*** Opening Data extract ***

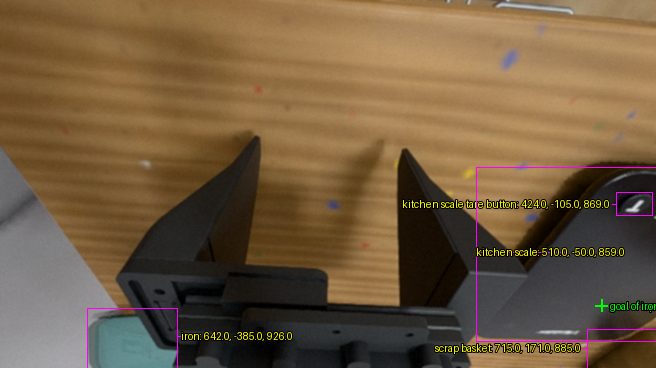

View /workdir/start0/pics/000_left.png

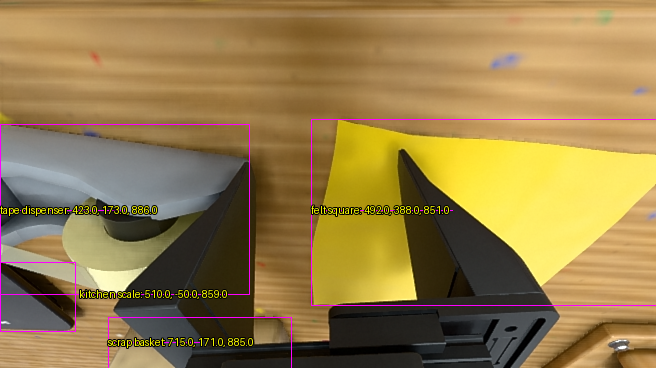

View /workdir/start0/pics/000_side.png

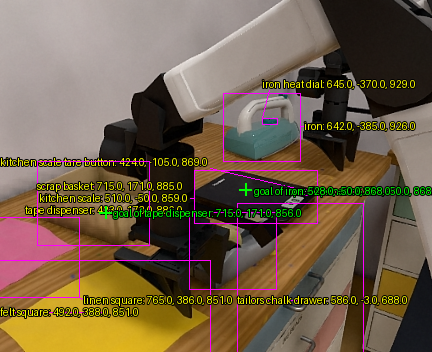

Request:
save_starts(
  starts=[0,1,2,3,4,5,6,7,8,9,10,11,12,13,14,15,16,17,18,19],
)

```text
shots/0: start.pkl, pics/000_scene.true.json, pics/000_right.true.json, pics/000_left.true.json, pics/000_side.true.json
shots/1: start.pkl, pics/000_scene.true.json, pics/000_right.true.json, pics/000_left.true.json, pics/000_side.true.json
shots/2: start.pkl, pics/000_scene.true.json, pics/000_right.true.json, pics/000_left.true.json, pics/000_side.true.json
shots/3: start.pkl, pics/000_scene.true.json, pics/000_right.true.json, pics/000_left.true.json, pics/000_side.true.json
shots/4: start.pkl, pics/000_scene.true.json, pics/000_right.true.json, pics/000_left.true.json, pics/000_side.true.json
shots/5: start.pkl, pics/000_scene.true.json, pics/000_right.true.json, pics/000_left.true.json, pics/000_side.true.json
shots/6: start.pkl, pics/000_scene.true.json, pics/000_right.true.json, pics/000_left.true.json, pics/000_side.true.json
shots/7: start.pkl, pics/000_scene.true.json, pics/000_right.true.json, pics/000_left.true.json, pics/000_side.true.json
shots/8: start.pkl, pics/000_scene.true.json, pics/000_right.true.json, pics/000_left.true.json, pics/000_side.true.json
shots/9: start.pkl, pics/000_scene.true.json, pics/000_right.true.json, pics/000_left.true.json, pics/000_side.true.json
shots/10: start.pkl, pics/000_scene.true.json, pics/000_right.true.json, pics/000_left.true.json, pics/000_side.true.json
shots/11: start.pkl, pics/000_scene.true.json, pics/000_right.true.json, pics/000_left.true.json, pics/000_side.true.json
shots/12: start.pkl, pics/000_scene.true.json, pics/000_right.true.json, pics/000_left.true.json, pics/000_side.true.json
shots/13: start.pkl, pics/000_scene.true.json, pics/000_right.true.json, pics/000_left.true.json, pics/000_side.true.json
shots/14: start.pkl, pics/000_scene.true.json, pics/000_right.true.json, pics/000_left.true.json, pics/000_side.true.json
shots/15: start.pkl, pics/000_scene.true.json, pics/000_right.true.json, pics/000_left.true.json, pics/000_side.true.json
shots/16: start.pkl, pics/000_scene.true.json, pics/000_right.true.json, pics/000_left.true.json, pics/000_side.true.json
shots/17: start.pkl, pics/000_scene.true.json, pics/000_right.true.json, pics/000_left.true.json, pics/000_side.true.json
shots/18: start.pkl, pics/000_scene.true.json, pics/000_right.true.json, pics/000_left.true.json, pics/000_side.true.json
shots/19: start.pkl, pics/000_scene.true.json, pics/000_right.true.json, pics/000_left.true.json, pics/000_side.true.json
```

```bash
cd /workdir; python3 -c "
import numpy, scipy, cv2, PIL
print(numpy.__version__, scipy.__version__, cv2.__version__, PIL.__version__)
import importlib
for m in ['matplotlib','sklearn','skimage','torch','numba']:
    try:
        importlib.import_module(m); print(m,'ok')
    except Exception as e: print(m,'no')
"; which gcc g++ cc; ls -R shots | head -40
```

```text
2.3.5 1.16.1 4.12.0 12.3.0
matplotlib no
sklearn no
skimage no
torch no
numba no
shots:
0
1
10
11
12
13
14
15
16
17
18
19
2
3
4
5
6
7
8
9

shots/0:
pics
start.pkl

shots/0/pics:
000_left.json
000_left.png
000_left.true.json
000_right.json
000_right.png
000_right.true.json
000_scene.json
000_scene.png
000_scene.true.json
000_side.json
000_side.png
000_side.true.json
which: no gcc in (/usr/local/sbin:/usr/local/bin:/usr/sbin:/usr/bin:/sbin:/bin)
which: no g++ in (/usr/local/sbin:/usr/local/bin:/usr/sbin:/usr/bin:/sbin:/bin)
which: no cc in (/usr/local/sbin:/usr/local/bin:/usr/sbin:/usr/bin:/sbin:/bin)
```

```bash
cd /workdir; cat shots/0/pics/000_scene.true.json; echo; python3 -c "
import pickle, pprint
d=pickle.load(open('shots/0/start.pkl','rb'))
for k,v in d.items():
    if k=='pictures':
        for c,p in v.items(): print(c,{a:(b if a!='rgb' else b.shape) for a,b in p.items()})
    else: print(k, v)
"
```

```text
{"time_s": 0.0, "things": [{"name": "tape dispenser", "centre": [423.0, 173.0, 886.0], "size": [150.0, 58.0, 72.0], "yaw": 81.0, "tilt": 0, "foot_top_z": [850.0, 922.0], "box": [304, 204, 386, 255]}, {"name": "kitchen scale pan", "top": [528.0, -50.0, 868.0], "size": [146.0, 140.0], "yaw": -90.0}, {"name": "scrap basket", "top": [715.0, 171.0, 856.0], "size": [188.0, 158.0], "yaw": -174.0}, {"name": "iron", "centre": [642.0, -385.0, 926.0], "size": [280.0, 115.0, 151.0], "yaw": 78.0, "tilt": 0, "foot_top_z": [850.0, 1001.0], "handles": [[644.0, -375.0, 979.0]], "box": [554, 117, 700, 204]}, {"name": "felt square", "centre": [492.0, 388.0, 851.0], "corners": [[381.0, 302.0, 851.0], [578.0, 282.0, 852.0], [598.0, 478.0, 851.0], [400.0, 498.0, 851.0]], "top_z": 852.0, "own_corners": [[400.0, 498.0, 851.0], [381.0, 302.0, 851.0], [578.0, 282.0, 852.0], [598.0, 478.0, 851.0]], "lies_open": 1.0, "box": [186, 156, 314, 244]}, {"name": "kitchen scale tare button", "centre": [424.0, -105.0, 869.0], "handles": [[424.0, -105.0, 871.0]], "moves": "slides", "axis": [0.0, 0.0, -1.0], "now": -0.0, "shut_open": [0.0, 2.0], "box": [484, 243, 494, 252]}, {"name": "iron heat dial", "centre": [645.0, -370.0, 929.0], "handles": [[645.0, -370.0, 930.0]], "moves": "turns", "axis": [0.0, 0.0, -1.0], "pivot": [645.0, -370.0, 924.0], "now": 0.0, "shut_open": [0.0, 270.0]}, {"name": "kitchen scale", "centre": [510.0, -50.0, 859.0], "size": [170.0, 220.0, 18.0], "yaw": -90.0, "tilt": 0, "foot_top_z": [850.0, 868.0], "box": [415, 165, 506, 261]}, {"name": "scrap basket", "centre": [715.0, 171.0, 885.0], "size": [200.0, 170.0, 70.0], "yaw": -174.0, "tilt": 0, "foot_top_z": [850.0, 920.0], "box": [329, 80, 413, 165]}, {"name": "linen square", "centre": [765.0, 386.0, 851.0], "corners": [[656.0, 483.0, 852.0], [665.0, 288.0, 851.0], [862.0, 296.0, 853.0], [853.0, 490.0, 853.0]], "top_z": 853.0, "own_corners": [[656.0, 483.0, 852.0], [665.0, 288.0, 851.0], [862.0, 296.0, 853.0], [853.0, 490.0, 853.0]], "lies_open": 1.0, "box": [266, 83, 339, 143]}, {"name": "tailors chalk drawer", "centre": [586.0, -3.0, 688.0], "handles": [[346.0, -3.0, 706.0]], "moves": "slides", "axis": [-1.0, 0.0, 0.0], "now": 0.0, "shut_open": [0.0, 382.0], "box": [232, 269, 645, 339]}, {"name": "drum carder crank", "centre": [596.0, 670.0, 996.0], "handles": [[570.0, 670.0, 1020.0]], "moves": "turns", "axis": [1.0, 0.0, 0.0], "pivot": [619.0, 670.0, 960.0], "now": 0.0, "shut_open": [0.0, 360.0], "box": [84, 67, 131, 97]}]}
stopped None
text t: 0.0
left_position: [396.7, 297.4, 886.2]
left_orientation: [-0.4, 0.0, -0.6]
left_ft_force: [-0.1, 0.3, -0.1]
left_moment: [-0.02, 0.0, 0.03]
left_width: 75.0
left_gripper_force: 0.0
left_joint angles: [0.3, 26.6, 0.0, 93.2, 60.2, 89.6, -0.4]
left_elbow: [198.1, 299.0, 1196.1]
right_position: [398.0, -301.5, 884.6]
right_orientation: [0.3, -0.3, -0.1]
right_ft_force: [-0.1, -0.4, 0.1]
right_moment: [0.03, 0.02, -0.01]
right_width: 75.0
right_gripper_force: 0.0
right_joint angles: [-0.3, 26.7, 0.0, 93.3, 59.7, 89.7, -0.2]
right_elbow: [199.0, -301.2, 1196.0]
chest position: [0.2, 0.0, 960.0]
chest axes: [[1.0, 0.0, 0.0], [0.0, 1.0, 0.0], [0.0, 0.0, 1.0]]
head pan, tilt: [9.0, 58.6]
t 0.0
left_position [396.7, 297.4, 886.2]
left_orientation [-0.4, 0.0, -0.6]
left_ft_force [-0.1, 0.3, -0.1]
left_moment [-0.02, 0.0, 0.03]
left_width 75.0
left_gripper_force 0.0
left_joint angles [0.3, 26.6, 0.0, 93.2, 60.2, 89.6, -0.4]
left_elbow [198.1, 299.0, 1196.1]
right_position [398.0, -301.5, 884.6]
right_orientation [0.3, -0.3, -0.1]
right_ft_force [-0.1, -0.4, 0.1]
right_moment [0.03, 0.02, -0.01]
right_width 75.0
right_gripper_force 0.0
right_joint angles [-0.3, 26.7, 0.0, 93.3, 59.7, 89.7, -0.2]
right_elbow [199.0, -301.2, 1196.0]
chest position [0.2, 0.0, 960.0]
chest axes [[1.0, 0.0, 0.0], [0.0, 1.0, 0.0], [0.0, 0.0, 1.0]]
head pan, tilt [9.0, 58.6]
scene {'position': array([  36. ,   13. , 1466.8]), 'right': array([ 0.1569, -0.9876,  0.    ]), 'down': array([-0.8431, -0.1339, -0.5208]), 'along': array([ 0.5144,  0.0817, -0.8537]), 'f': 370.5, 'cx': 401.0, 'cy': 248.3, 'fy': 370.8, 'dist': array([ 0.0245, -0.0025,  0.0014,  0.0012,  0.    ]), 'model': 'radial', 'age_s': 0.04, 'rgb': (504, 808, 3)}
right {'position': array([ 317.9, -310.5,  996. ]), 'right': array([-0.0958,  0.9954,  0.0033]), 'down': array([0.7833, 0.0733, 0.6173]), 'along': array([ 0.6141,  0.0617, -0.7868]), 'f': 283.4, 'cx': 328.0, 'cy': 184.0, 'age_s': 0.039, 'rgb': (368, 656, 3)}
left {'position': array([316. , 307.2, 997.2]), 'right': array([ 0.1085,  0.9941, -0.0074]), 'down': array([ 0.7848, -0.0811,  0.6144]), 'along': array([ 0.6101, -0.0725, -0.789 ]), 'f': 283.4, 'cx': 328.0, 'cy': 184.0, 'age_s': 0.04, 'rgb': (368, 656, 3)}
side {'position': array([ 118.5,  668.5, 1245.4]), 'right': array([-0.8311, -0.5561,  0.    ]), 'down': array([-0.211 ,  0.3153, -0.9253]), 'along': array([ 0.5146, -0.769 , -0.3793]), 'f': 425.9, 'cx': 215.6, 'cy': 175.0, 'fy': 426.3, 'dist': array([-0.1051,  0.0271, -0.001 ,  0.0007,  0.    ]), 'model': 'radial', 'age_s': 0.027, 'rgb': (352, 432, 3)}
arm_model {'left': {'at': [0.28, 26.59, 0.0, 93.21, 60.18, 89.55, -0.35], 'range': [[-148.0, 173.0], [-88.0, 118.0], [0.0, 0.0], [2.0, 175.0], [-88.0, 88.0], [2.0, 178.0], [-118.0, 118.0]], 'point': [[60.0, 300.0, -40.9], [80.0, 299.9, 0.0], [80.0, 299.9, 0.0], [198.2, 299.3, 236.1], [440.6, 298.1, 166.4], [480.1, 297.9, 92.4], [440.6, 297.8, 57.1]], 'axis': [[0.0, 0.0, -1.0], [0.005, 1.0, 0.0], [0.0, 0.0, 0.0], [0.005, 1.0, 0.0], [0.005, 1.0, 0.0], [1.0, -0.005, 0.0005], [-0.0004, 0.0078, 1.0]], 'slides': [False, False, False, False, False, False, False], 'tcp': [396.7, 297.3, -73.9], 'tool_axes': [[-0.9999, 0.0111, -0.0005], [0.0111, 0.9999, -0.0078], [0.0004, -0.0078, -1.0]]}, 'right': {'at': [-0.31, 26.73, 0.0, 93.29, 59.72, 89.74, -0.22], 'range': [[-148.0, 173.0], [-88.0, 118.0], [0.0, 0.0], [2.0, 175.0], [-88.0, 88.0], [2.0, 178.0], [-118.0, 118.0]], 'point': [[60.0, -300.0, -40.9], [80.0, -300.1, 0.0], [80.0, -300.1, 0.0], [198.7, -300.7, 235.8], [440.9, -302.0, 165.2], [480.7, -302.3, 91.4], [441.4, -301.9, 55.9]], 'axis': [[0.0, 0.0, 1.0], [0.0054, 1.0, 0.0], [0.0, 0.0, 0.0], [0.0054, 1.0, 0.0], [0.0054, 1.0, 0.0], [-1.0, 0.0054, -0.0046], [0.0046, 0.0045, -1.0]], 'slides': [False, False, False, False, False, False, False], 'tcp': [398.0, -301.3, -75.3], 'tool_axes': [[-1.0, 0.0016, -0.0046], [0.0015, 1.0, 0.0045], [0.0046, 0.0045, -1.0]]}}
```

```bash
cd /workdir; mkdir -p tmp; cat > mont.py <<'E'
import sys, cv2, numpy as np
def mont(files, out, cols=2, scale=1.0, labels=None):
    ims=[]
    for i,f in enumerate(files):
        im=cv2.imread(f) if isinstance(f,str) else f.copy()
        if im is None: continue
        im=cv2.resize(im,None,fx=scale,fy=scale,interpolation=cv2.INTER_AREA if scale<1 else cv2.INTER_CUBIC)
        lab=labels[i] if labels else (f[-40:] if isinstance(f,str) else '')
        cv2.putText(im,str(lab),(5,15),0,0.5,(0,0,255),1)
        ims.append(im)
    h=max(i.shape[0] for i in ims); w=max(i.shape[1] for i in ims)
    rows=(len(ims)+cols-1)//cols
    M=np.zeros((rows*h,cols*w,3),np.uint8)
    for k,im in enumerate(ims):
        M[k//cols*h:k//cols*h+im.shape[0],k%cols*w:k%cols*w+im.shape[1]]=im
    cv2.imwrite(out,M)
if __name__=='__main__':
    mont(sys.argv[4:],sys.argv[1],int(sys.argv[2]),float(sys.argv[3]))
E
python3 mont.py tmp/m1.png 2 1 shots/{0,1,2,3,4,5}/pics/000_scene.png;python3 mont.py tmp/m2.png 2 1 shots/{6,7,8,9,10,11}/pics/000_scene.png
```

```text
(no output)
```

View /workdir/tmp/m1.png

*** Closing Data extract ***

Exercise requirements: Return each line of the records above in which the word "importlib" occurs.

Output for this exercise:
import importlib
        importlib.import_module(m); print(m,'ok')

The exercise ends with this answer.